The comedian has had her own controversies related to race, apologizing for telling a racist joke about Hispanics in 2015. She said the joke and other offensive humor stemmed from her “dumb white girl” stage persona. In the wake of the backlash, Schumer said she would take responsibility for her words in the future.

Her decision to back out of Super Bowl ads may signal some growth on her part. Her support of Kaepernick and Rihanna’s boycott of the halftime show help to amplify the athlete’s activism more than two years after he first kneeled during the anthem. Their protest may also usher in a new wave of celebrity activism, as a wide range of public figures, including Diddy, Kathy Griffin, Anika Noni Rose, and Jameela Jamil, have applauded them.

Stephanie Creary, an assistant professor of management at the University of Pennsylvania’s Wharton School, told Vox that Kaepernick’s message has been largely misrepresented: His critics have framed his activism as an anti-American protest against the flag rather than opposition to police brutality. As a result, influential supporters can help draw attention to his original cause, she said.

But a celebrity boycott of the Super Bowl will likely not adversely affect the NFL unless sponsors pull their ads. There’s also a possibility sponsors will try to toe the line to appeal to Americans on both sides of the issue, according to Creary.

“I would be interested to see if sponsors, the big money corporations, decide they’re not going to pay millions of dollars of to run ads, or if advertisers are going to do what they did right after the Trump elections,” Creary said. “They ran pro-diversity ads as a counternarrative to Trump.”

Creary said it’s interesting that more celebrities are engaging in political activism and that by doing so, they magnify social causes.

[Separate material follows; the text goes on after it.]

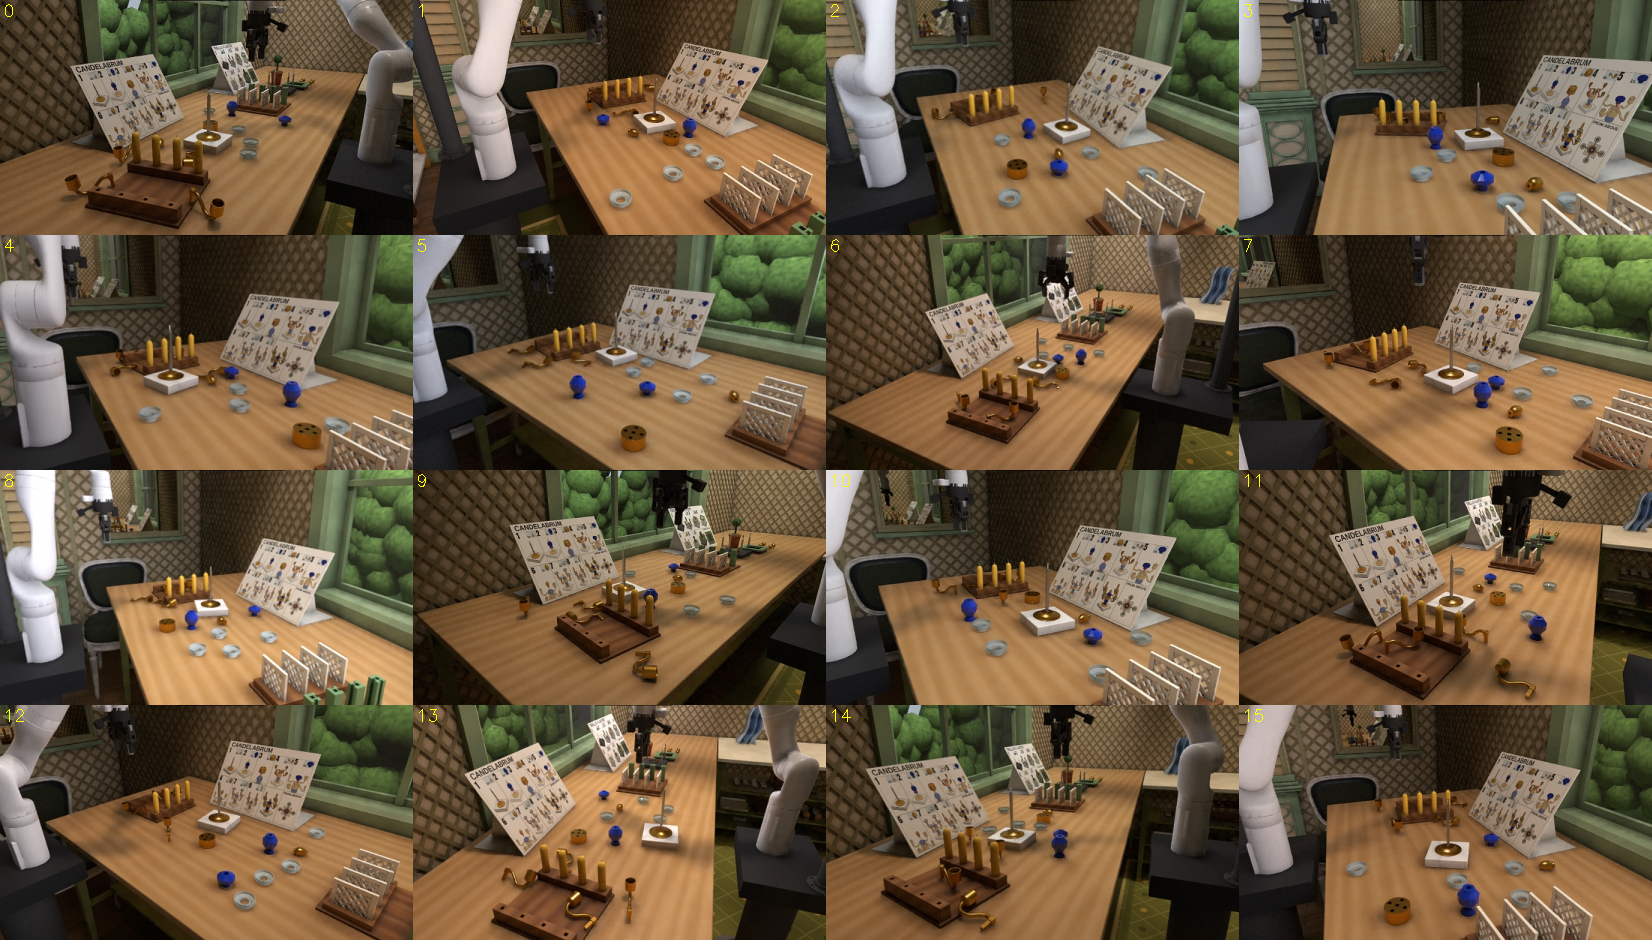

She questions if the average American, for example, can articulate why Kaepernick kneeled during the national anthem in the first place. But the recent Nike ad starring Kaepernick and Rihanna and Schumer’s stances on the NFL have kept the quarterback and his politics in the spotlight.

Without these developments, “most people wouldn’t be thinking about ... the movement Kaepernick started,” Creary said.

NFL ratings may support Creary’s argument. Last year, as the debate over Kaepernick gripped the nation, ratings fell. During the 2018-’19 season, however, ratings are on the rise. They have been up across networks for the first seven weeks of the season, according to Michael Mulvihill of Fox Sports. The cause for the spike has been attributed by some to Kaepernick’s protest falling out of news headlines.

Kaepernick’s own fate in the league no longer dominates the news. He hasn’t played in the NFL since January 1, 2017. And he’s filed a lawsuit accusing NFL team owners of colluding to keep him out of the league.

Rihanna’s decision to decline the halftime show and Schumer’s refusal to appear in Super Bowl ads, however, generated international press that reminds the public about both Kaepernick’s status in the league and the reason he protested at all.

Schumer is trying to convince other celebrities to take up Kaepernick’s cause: The comedian urged white athletes to kneel, as Kaepernick did, to call out systemic racism. She also suggested that Maroon 5, the pop group scheduled to perform during the halftime show, should withdraw from the event.

Schumer wrote on Instagram, “I think it would be cool if @maroon5 backed out of Super Bowl like @badgalriri did.” Maroon 5 leader Adam Levine said in 2015 he and the band “very actively want to play the Super Bowl,” so it’s doubtful it will withdraw from the event. But if a critical mass of celebrities use their influence to advocate for Kaepernick, his struggle, and the NFL’s role in it, won’t simply fall away.